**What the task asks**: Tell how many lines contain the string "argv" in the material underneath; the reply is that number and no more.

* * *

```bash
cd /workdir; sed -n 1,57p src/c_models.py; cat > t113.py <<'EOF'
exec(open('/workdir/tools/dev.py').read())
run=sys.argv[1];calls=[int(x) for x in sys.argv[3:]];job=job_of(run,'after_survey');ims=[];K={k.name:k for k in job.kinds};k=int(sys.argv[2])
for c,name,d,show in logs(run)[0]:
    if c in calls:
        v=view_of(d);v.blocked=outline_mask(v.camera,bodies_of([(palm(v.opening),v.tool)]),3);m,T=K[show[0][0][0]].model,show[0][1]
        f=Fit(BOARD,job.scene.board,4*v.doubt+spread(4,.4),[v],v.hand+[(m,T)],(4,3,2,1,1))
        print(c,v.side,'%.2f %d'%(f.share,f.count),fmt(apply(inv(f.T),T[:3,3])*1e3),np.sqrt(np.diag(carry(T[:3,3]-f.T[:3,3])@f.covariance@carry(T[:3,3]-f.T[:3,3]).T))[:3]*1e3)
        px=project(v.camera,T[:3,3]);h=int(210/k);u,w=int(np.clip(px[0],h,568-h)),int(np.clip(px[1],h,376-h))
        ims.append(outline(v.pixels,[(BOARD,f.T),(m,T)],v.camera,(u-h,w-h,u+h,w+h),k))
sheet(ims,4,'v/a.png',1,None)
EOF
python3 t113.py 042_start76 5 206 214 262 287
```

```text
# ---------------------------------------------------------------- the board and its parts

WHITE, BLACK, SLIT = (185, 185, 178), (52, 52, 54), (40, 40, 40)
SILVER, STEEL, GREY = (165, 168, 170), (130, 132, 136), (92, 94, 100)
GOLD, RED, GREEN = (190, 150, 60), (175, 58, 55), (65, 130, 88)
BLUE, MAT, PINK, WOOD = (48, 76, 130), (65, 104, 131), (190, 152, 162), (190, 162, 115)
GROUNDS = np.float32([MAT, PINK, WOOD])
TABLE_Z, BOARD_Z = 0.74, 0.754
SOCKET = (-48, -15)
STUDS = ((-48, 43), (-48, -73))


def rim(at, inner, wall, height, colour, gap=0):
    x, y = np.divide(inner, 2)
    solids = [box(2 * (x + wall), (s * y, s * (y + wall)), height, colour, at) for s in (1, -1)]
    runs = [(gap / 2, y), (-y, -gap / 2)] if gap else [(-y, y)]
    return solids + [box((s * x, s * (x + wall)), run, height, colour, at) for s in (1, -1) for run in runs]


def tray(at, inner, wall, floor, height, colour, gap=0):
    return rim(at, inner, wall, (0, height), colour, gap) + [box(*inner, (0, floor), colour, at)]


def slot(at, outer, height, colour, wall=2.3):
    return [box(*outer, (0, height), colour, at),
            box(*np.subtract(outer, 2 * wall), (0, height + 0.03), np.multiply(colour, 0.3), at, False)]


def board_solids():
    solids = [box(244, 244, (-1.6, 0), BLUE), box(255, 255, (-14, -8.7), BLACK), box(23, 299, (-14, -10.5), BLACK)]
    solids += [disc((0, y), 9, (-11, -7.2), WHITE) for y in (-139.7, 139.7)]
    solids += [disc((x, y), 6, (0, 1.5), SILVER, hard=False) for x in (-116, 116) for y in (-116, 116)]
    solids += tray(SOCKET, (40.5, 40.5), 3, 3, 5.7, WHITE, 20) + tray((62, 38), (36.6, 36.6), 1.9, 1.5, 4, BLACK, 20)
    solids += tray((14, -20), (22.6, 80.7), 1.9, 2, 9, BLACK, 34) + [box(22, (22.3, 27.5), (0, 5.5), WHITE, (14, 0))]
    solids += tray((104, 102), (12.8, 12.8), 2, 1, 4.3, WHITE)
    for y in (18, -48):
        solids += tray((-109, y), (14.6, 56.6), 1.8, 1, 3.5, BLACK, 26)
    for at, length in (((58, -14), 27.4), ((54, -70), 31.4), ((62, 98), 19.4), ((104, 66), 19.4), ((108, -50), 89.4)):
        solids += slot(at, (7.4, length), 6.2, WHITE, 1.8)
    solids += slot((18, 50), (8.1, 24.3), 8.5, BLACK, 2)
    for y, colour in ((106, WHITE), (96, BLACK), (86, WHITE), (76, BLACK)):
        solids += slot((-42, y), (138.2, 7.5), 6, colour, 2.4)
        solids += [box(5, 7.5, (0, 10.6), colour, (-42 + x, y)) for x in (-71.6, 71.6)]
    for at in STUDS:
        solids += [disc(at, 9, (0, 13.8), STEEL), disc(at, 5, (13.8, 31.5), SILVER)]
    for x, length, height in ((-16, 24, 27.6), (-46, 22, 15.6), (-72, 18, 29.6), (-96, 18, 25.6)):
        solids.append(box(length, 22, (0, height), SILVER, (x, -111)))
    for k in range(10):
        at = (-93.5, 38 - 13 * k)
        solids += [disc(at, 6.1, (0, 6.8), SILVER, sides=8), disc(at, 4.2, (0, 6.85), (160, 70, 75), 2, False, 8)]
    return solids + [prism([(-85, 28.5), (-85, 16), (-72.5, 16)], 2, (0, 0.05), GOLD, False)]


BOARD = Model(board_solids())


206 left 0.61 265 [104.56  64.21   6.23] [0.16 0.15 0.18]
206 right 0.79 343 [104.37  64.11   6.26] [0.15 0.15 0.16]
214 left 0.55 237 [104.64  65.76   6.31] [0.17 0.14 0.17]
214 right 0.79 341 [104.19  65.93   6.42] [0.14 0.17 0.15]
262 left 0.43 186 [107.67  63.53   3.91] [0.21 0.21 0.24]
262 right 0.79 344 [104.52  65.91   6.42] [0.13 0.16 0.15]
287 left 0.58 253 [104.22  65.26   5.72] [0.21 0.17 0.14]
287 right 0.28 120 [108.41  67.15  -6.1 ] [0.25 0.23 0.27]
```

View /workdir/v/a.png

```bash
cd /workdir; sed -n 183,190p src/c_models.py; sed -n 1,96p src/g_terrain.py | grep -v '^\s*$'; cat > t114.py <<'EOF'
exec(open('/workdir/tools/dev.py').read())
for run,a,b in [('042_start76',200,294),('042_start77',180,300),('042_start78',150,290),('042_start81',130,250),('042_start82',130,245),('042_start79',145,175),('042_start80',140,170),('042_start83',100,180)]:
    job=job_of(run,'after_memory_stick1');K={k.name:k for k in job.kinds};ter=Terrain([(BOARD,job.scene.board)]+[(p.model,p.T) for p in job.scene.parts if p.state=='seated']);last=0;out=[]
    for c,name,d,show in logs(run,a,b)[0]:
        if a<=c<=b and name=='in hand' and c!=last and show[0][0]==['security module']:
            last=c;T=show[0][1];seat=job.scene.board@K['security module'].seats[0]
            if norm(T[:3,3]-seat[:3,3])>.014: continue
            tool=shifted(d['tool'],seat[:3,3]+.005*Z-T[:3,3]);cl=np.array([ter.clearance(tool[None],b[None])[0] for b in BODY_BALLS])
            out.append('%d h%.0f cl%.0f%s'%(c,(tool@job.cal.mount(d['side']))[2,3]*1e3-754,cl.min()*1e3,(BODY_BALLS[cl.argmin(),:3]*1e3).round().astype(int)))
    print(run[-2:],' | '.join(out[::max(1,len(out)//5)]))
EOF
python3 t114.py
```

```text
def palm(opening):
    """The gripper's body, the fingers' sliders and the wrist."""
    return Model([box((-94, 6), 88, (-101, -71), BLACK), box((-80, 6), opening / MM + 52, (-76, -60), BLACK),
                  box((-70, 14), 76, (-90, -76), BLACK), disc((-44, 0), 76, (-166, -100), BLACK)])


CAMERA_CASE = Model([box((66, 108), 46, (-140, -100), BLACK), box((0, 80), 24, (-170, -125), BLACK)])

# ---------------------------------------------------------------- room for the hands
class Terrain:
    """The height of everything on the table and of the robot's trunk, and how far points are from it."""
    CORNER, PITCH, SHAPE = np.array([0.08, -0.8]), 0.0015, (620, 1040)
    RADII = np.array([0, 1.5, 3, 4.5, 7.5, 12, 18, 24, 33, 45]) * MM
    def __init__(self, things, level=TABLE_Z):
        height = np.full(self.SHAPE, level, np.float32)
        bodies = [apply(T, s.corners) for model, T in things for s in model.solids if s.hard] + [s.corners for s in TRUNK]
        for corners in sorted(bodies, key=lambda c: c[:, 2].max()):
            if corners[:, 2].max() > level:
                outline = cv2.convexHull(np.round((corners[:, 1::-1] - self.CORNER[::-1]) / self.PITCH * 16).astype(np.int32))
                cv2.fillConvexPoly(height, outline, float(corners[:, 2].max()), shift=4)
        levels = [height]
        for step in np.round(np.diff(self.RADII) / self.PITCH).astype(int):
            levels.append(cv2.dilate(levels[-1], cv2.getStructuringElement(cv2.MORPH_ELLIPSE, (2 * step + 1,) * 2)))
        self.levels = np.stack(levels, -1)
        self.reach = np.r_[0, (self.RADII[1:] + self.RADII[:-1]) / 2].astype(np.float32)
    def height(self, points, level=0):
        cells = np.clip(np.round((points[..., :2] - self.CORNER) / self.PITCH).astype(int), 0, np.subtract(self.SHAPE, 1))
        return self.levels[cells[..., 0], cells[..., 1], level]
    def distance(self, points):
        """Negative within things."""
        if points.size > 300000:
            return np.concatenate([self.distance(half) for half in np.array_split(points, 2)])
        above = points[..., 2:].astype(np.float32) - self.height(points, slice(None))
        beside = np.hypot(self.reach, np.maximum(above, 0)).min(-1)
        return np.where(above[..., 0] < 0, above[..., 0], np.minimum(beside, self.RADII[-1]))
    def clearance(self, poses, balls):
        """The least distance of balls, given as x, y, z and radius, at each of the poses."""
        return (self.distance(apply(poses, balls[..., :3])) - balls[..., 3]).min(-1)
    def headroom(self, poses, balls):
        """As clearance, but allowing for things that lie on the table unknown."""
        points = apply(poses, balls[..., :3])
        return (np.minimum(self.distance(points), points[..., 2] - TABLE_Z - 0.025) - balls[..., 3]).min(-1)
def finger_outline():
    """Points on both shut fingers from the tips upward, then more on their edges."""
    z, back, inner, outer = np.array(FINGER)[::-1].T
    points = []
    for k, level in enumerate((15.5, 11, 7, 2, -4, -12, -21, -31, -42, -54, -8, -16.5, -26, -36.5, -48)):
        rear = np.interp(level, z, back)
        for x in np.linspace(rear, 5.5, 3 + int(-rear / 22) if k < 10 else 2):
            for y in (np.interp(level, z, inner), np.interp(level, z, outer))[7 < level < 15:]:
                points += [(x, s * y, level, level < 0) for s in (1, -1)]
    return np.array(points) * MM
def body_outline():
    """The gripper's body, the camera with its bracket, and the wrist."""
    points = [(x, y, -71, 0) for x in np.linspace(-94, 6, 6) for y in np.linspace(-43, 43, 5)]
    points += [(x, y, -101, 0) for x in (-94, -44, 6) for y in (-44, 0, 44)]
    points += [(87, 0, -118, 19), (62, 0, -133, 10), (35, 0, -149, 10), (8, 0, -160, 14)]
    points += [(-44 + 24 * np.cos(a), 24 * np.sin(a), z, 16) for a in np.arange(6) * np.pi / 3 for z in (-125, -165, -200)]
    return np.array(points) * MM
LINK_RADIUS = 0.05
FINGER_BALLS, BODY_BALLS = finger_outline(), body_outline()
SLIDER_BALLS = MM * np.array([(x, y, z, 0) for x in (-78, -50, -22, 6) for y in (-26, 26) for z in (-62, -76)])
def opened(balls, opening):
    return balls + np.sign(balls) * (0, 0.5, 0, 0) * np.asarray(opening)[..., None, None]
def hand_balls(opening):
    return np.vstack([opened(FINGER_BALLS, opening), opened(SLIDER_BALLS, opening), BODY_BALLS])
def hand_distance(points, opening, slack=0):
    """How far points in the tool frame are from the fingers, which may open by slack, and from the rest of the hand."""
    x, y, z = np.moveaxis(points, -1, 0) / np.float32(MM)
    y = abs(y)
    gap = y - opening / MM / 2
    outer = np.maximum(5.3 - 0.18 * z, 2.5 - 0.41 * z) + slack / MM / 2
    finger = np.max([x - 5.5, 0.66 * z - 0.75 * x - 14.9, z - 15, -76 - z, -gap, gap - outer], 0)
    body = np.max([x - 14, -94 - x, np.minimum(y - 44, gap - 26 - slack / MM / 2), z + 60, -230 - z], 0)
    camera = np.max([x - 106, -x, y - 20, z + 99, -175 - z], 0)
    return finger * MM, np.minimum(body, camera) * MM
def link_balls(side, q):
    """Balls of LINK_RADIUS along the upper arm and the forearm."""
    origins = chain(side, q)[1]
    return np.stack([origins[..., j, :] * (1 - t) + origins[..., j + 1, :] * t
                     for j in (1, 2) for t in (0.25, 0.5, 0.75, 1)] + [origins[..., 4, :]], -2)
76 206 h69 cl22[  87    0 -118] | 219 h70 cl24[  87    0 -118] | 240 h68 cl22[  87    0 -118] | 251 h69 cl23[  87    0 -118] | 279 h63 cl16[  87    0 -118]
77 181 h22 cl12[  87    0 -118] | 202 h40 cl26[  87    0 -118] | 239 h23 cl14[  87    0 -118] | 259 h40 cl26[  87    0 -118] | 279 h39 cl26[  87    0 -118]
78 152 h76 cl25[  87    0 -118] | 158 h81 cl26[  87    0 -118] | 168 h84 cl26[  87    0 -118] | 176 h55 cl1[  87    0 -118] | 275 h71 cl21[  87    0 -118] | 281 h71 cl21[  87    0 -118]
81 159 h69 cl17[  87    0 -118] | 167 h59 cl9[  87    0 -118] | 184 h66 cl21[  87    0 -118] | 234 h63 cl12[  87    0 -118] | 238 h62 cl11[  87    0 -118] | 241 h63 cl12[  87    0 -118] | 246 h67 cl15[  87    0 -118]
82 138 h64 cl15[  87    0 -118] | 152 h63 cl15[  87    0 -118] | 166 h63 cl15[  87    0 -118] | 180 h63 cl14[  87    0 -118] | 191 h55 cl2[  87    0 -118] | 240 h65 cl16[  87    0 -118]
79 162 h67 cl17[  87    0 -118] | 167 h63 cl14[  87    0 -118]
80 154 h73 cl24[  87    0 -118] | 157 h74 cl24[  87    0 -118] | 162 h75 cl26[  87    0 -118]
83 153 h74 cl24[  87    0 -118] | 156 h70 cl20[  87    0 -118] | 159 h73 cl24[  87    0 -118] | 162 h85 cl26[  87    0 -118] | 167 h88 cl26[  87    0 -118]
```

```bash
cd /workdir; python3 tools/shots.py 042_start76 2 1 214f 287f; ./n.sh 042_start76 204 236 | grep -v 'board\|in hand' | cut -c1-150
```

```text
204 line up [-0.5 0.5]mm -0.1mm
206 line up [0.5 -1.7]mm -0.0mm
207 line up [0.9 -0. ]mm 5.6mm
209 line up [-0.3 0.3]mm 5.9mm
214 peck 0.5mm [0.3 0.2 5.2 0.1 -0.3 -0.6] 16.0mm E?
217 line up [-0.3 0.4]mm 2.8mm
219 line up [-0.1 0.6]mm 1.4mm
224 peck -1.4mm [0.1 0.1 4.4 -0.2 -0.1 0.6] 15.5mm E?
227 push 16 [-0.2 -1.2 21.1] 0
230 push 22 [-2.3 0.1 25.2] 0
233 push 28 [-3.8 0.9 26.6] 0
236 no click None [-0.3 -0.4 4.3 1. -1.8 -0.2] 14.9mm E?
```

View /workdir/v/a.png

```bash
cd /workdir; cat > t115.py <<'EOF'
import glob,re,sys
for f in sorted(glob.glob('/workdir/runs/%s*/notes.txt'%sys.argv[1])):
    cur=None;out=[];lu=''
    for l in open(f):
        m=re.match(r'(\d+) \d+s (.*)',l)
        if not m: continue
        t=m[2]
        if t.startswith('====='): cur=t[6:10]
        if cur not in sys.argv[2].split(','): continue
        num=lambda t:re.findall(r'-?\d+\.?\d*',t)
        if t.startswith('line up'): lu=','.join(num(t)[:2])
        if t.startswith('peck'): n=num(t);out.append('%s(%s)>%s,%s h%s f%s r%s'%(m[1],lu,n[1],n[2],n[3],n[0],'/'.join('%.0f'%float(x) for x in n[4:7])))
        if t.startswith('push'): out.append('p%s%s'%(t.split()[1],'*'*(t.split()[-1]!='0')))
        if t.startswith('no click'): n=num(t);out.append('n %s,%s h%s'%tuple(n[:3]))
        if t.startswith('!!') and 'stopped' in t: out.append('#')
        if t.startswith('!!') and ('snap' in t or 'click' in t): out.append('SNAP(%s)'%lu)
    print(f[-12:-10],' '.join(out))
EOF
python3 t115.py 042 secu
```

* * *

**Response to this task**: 3